Sunday, October 11, 2009

Chronic Fatigue, Major Discovery

Please take the time to read the blogs from Pamela Weintraub on Psychology Today's website (she is the author of the 2008 Lyme book, Cure Unknown), and Hillary Johnson's blog (she is the author of the book on the investigation into chronic fatigue syndrome, Osler's Web). They talk about a recent discovery, published in the October issue of Science magazine (reported online at Medical News Today, that pinpoints a retrovirus as a major cause, perhaps the cause, of chronic fatigue syndrome (also called myalgic encephalomyelitis).

Remember chronic fatigue syndrome? It was called the "yuppie flu" 20 years ago. People who had it were called malingerers or worse.

Today, some researchers want to lump chronic Lyme, chronic fatigue, fibromyalgia, and Gulf War syndrome under one label: chronic multisymptom illness. As Ms. Weintraub points out, if chronic fatigue seems to have an infectious origin, might not these other conditions also? Could a retrovirus be a player in chronic Lyme? Yes, there is evidence that retroviruses can be tick-borne, though a link between Ixodes ticks and this particular retrovirus has not yet been made. It is just one more intriguing piece of the puzzle.

Dr. William Schaffner of Vanderbilt University told the New York Times,

"My first reaction is, ‘At last,’ ” Dr. Schaffner said. “In interacting with patients with chronic fatigue syndrome, you get the distinct impression that there’s got to be something there."

Upon hearing so many similar histories from chronic Lyme patients, I would tend to say the same thing.


Grady, D. (2009). Virus is found in many with chronic fatigue syndrome [Electronic version]. New York Times, October 8, p. 18. Retrieved October 11, 2009 from
http://www.nytimes.com/2009/10/09/health/research/09virus.html?_r=1&em

Saturday, September 19, 2009

Edited for accuracy, I hope

The official webcasts, transcripts, and supporting documentation from the IDSA Lyme guidelines testimonies are now available on the IDSA website. If the little I looked at is any indication, the webcasts are quite understandable, but the official transcripts are awful.
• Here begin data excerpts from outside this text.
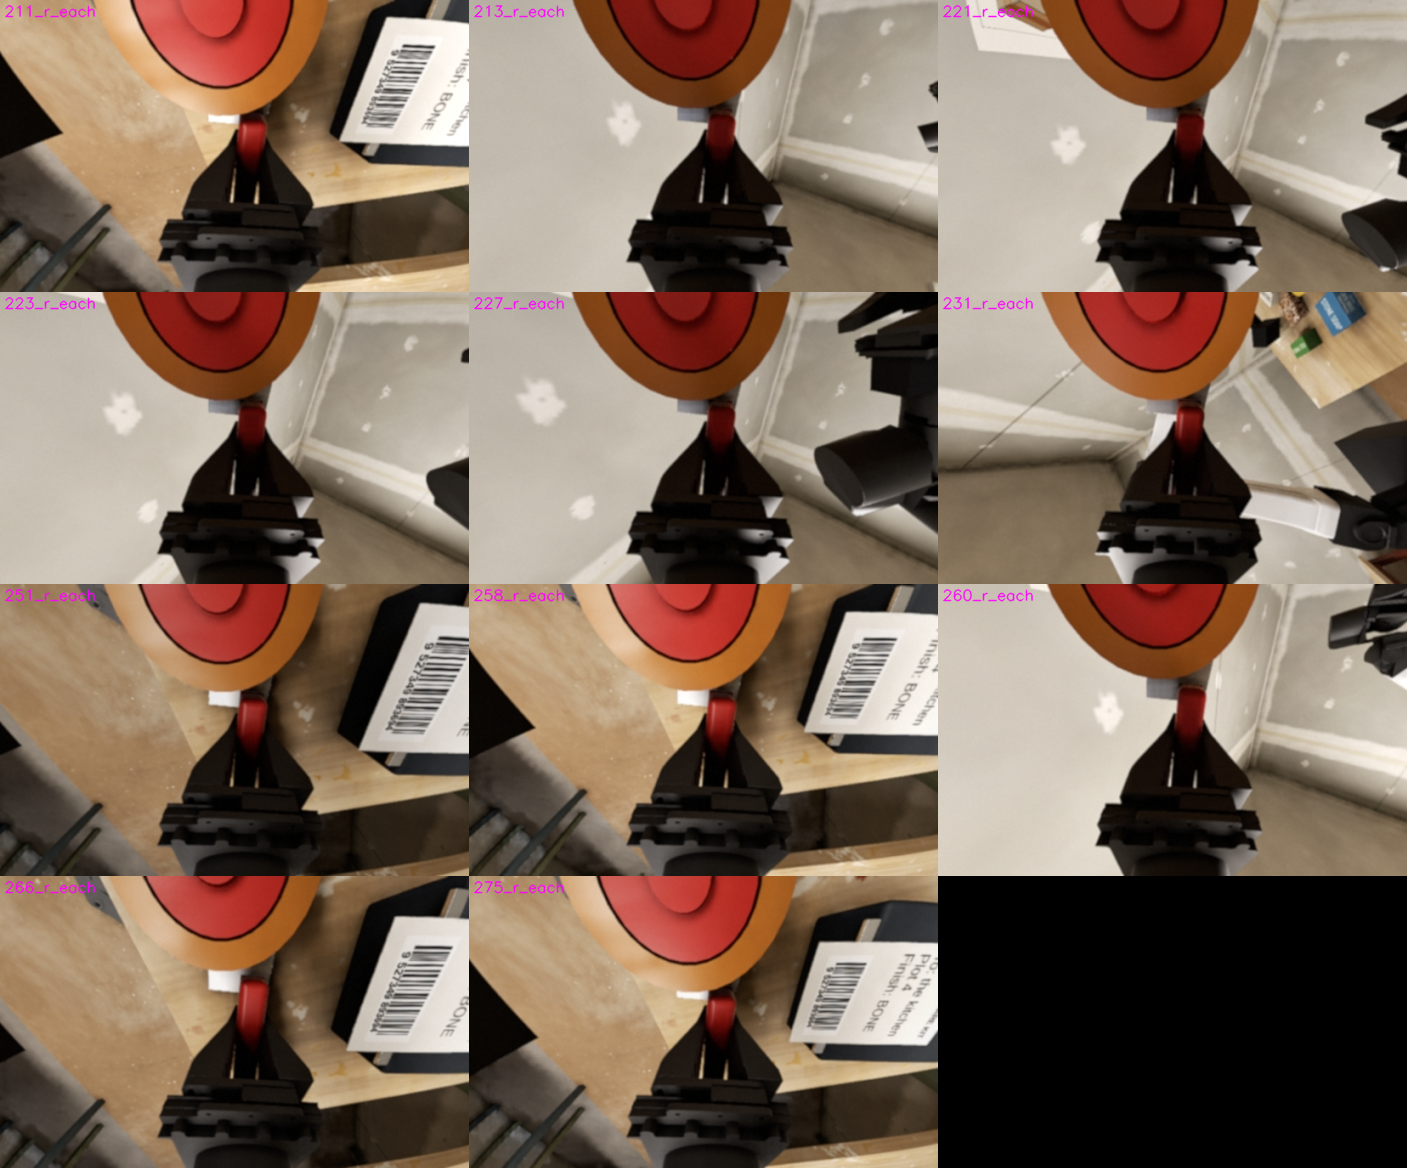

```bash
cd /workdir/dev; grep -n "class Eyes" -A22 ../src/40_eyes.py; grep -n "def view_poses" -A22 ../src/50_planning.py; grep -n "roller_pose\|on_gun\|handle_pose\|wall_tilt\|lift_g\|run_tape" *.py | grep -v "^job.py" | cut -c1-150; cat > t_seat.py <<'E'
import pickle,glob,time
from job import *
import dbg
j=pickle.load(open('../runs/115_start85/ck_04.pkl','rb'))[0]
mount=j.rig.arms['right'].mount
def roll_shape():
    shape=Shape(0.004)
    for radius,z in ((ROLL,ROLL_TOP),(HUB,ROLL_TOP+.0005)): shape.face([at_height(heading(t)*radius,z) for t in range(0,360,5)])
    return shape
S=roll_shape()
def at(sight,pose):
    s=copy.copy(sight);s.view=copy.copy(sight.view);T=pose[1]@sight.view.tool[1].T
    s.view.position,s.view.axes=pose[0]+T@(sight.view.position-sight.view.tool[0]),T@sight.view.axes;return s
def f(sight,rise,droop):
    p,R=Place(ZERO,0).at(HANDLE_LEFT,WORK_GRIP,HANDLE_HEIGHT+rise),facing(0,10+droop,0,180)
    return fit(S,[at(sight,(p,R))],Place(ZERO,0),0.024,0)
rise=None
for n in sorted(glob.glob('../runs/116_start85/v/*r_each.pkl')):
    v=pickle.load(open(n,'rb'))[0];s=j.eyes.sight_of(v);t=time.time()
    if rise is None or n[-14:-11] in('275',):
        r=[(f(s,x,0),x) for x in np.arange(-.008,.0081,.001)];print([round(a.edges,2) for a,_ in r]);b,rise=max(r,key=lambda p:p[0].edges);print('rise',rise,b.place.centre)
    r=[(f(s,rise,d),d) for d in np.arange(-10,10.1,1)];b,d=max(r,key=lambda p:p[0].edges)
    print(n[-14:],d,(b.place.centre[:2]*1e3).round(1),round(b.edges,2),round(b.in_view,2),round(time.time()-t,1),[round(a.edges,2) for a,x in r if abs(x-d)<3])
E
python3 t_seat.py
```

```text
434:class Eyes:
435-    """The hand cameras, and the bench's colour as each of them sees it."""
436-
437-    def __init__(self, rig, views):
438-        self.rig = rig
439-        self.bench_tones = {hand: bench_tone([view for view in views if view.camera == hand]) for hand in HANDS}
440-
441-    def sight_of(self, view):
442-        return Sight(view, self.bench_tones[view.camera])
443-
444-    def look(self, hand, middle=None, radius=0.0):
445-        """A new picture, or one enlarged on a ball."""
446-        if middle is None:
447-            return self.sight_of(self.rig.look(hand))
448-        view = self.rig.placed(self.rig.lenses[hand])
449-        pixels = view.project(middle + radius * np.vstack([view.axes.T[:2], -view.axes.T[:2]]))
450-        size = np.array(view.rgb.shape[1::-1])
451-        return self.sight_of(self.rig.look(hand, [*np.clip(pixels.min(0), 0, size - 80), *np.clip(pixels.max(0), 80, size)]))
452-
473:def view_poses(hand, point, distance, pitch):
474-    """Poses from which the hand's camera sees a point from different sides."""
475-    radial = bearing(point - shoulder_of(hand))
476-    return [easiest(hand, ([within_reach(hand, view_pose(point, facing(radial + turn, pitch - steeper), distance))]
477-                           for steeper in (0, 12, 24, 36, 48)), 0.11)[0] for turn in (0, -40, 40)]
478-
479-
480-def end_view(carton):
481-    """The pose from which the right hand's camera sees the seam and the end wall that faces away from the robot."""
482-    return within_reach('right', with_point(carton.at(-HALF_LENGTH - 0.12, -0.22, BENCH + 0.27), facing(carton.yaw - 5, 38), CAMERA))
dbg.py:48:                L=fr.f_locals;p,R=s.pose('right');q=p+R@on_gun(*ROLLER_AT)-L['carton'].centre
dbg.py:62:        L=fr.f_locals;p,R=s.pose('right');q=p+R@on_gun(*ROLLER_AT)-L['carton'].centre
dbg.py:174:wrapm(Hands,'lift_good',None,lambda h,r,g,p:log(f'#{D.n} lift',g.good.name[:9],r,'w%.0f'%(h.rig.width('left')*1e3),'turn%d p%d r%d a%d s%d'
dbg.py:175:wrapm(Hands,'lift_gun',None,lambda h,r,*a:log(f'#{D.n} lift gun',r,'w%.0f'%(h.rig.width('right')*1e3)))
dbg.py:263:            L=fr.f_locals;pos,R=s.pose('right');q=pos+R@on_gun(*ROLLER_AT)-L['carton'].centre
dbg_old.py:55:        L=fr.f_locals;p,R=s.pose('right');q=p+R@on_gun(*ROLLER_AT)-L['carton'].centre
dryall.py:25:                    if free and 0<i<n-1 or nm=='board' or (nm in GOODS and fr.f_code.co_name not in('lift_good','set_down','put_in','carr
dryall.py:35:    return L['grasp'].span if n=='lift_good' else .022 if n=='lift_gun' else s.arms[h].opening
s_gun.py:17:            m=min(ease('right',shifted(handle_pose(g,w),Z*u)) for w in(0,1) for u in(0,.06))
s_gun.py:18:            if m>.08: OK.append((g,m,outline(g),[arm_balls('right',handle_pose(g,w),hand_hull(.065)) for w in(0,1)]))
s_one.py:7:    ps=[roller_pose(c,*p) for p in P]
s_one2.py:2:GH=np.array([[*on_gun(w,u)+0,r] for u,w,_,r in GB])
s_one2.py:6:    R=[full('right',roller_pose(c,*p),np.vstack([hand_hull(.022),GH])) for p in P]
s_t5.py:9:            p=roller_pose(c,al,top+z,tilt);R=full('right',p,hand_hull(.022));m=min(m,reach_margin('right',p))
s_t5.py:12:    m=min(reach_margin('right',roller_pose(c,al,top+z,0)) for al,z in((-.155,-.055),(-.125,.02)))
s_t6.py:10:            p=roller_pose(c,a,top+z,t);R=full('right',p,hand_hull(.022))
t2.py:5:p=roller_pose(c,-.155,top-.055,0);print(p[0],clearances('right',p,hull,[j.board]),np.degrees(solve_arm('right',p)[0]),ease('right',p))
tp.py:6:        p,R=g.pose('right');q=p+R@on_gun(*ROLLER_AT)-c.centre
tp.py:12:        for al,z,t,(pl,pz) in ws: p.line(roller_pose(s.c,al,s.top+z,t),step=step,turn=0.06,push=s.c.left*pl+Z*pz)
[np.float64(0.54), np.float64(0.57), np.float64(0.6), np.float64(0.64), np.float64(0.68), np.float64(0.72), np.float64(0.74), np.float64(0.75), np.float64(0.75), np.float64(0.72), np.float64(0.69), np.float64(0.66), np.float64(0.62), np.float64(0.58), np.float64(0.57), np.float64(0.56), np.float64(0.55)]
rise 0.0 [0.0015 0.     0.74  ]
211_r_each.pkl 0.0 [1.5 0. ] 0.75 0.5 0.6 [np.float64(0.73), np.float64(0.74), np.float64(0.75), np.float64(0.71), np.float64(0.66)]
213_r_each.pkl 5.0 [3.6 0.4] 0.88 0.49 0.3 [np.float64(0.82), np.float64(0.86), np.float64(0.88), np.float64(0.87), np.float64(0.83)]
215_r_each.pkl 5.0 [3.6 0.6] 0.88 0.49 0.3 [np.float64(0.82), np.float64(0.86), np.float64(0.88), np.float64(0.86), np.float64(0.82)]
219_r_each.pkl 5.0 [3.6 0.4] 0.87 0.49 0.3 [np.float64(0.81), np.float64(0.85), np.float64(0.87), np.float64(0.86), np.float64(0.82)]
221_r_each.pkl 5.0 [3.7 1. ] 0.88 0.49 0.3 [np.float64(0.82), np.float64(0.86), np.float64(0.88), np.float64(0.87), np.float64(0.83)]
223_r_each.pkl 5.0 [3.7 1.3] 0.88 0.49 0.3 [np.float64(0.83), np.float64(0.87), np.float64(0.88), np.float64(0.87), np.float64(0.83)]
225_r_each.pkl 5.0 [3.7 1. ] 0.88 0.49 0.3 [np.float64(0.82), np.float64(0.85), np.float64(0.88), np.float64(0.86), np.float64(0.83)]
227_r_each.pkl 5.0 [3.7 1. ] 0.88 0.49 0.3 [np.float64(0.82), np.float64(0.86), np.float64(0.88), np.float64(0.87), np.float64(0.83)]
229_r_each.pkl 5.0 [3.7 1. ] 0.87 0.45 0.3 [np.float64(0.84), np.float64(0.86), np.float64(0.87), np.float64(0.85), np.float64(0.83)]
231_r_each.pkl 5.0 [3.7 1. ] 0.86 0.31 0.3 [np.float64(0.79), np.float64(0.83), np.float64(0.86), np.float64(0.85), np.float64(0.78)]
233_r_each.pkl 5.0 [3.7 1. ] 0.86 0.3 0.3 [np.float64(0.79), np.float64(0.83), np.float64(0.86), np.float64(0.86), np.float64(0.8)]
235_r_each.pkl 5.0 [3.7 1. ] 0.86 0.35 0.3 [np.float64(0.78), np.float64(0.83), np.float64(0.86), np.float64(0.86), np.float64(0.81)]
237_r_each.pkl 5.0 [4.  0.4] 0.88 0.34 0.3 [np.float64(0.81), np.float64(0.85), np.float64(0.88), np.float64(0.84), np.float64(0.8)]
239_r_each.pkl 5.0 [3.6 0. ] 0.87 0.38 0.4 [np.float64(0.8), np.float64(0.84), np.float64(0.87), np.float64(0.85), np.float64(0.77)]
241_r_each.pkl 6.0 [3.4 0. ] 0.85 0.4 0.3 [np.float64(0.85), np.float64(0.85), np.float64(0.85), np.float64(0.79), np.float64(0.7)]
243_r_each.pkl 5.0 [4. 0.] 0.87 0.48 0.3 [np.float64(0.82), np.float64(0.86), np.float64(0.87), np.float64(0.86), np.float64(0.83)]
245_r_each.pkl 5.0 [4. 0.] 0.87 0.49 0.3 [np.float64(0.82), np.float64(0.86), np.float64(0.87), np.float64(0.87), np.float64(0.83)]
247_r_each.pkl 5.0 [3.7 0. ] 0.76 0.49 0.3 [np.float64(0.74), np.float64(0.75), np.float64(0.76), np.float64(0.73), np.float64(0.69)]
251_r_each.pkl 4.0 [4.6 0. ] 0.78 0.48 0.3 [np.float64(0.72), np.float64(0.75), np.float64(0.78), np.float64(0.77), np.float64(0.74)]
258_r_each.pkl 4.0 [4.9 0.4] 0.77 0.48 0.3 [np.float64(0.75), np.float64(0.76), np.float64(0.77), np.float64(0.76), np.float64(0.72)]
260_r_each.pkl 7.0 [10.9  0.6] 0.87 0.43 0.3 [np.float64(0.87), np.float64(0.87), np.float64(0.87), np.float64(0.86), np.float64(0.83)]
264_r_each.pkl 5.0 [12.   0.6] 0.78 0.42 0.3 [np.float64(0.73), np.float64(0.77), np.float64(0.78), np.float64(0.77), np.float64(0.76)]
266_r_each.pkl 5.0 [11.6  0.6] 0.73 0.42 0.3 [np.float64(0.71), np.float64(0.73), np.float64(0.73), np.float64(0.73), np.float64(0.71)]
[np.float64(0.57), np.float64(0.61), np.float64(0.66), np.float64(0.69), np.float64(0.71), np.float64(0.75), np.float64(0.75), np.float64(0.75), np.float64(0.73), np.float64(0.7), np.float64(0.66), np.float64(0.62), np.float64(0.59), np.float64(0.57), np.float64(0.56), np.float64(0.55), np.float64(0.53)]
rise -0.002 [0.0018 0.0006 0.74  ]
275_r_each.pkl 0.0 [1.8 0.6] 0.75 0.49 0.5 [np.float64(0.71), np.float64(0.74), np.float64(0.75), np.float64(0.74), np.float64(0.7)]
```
I read the first page of the first speaker (Tina Garcia) while listening to the webcast, and found at least 10 errors on the first page of the transcript. Some of these errors affect the meaning of the presentation, and other times they affect its impact. On 3 occasions on the first page of the text, the transcriptionist decided the speech was "indiscernible," yet I had no trouble understanding what was said in all three instances, while listening on my computer without watching the video and without wearing the hearing aids that correct my mild-to-moderate hearing loss. In Tina's transcript, the transcriptionist could not discern the words "egregious," "I awoke feeling as though" and "bicillin."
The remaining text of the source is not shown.